The Historian’s Revenge
The irony of Trump’s descent is that he always cared more about ratings than governance. Polls, Nielsen ratings, Forbes billionaire lists—these were his lifeblood. He once mused about Rushmore as though national monuments were real estate listings. (“What do you think, Ivanka? Good exposure? Decent neighborhood?”)
But historians will have the final word. They are the Yelpers of democracy, the long-term reviewers who show up years later to leave one star and a scathing review. The consensus is already hardening: Trump will be remembered not as a president who built but as one who dismantled, not as a leader who unified, but as one who curated division like a Spotify playlist.
Future textbooks may devote a chapter to him, but it will read like a case study in preventable mistakes:
How to alienate allies in a single tweet.
How to botch a pandemic with miracle cures.
How to incite insurrection while watching cable news.
How to win the title “most impeached” and still think you’re undefeated
Trump and the Company He Keeps
It is often said that you can judge a man by his friends. In history, you judge a president by his neighbors in the rankings. For Trump, those neighbors are not Washington or Lincoln, but Buchanan, Johnson, and Pierce—men remembered for presiding over division, incompetence, or outright collapse.
Buchanan, whose passivity helped pave the way to civil war.
Andrew Johnson, whose racism and obstruction nearly unraveled Reconstruction.
Franklin Pierce, whose greatest claim to fame is being forgotten.
Trump, in his own way, has combined all three: Buchanan’s negligence, Johnson’s racial animus, and Pierce’s irrelevance—sprinkled with a heavy dose of personal corruption.
It is a hall of shame, and Trump is busily elbowing his way to the front row.
The Basement as Legacy
There is a temptation to treat this as comic relief: laugh at Trump’s fall, snicker at his basement ranking, and gloat that history has had the last word.
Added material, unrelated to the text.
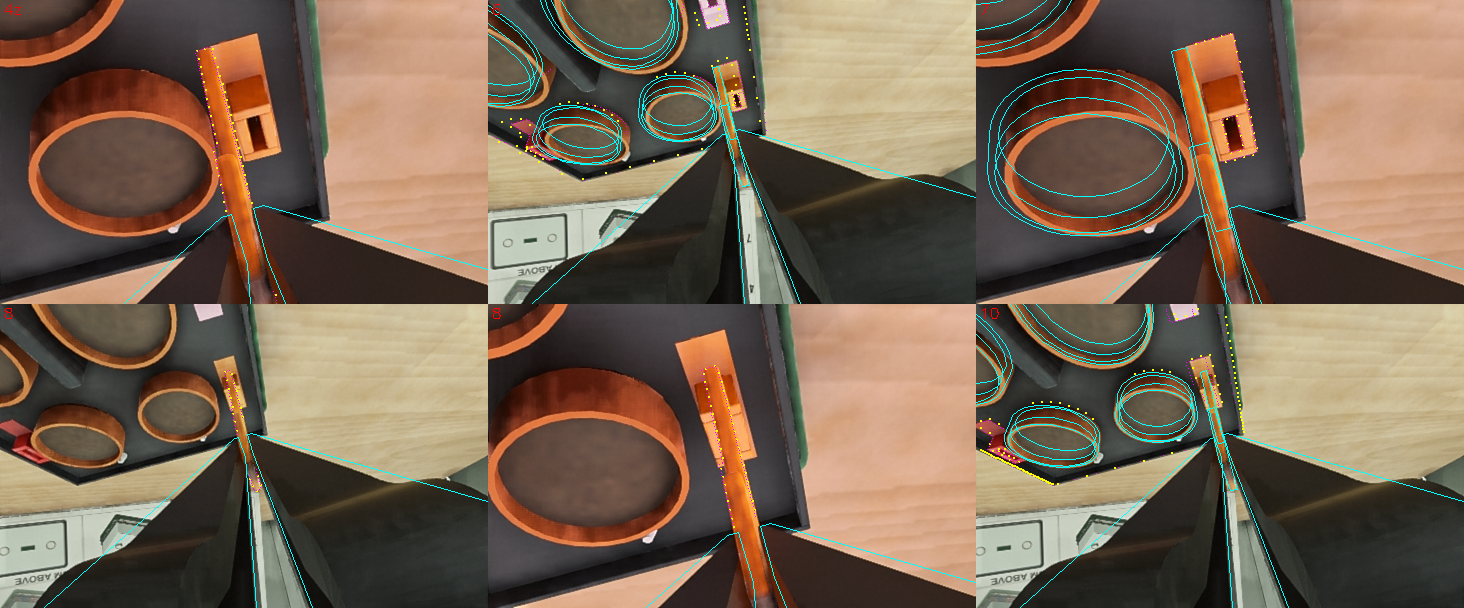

However, satire works because it underscores the profound truth: Trump’s descent into the basement is not just related to his personal fate; it is baneful that he drags the country downward as well.
Each point he loses in approval, each historian who marks him lower, reflects on the strained institutions, the shredded norms, and the eroded trust. The basement is not just a metaphor; it is a warning. Democracy cannot thrive when the presidency itself is a carnival act.
Trump once dreamed of being carved in stone. Instead, he has been written in pencil at the bottom of the ledger—erasable only if some future disaster makes him look better by comparison.
Closing Act
So here we are: Trump, the man who wanted to tower in granite, is now destined to squat in the basement of history. He may still throw rallies, sell hats, and insist that the polls are wrong. But the record is clear: the rankings are unkind, and the approval ratings are devastating.
He will not join Washington, Jefferson, Lincoln, and Roosevelt on Mount Rushmore. His monument is already built: it is Mount Rushless, a small, sad pile of rubble at the bottom of democracy’s hill, where the clowns of history gather to swap grievances and rehearse their excuses.
And if you listen closely, you can almost hear Buchanan muttering in the corner: “Move over, son—you’re making me look good.”